Камень от огня разгорается, булат от жара растопляется, материнское сердце от любви к чаду распускается. Дала Амелфа Тимофеевна великое благословение. Приказала затем вдова девушке-чернавушке открывать склады-погреба – отдала Василию и его дружине хлебные запасы, отдала долгомерные копья, разрывчатые луки, калёные стрелы, острые сабли, железные шеломы, звончатые кольчужки, червлёные щиты.
Скоро молодцы собираются, со вдовой прощаются, проходят на корабль, поднимают полотняные паруса. Побежал корабль по Ильмень-озеру, а затем и на реченьку, с той реченьки – на другую реченьку, с неё – на синее море. Как в море молодцы вышли, плывут навстречу Василию гости-корабельщики.
Говорят они:
– Здравствуй, свет наш Василий Буслаевич! Куда, молодец, изволил гулять?
Отвечает им Василий Буслаевич:
– Моё нынешнее гулянье не лихое и не охотное. Смолоду мною много побито, пограблено – под старость надо душу спасти. А не скажете мне прямого пути до Иерусалима-города?
Говорят ему гости-корабельщики:
– Прямым путём в Иерусалим бежать тебе семь недель. Окольной дорогой – полтора годика. Купцы идут окольной дорогой – а всё оттого, что на синем море стоит остров, на нём крепкая застава. Там ни много ни мало – целых три тысячи разбойников. Грабят они купеческие ладьи, разбивают червлёные корабли. Но то ещё не вся беда. Перед разбойничьим островом лежит в море пустая гора, на горе – богатырская могила, на могиле – камень. Кто у камня начнёт тешиться, забавляться, вдоль него скакать, сложит там свою голову.
Говорит Василий Буслаевич:
– Я не верую ни в сон, ни в чох, ни в птичий грай, а верую лишь в крепкую дубину. Бегите-ка вы, ребята, своим путём, а я своим путём побегу.
Идут молодцы дальше по синему морю, никуда не сворачивая. Завидел Василий в море высокую гору, велит пристать к пустому берегу. В гору поднимается – за ним дружина поспешает. Как поднялись они на середину пути, глядят: лежит человеческий череп. Пнул Василий пустую голову, скатилась она с дороги на обочину.

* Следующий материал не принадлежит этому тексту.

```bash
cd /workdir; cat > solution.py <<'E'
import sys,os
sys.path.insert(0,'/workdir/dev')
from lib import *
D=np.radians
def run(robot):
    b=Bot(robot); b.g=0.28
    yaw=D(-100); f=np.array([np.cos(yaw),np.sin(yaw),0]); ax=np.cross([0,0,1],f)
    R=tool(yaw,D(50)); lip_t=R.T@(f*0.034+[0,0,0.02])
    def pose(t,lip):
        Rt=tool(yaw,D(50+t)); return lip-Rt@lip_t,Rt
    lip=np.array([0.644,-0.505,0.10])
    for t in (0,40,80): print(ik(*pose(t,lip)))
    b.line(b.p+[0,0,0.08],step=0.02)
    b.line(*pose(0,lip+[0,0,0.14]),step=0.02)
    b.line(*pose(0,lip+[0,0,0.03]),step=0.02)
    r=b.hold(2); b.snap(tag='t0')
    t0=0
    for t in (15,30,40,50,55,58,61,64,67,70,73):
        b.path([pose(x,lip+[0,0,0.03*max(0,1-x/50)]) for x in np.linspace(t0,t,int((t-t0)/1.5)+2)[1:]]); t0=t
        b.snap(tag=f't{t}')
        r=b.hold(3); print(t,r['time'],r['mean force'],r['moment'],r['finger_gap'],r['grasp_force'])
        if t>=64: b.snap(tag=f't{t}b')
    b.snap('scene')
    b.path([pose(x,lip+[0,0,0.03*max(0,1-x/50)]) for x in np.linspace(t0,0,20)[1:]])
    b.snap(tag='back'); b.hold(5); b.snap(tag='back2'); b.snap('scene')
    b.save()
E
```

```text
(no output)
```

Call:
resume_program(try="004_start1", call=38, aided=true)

Всё бы ничего, да вдруг заговорила пустая голова:
– Здрав будь, добрый молодец Василий Буслаевич! Ты к чему меня пинаешь? Я ведь молодец не хуже тебя был. Давно здесь валяюсь, на горе Сорочинской, а где мне валяться, там лежать и голове Васильевой.
Василий говорит:
– Или, голова, из тебя враг вещает, или нечистый дух!
Плюнул он и прочь пошёл. Поднялся на гору, а на самой её вершине лежит камень: в вышину три печатные сажени, в длину – всего-то три аршина с четвертью. На том камне вот что понаписано: «Кто у камня станет тешиться, вдоль него скакать, сложит свою буйную голову».
Не поверил Василий, посмеялся над надписью. Стали его молодцы забавляться, поперёк камня поскакивать – правда, вдоль скакать не решились.
Натешившись, пошли Васька с дружиной с Сорочинской горы, оттолкнули от неё свой червлёный корабль, подняли полотняные паруса, побежали по синему морю.
Набежал их корабль на остров, стоят там на пристани три тысячи разбойников со своими атаманами. Только Васька их не боится: сходни бросает прямо на крутой бережок, из корабля выскакивает, своей дубиной подпирается. Нагнал он страху на удалых разбойничков. Говорят их атаманы:
– Живём мы здесь сорок лет, а такого страха ещё не видывали. По полёту видать ясного сокола! По походке видать доброго молодца! Здрав будь, Василий Буслаевич! Милости просим за единый стол хлеба с нами кушать.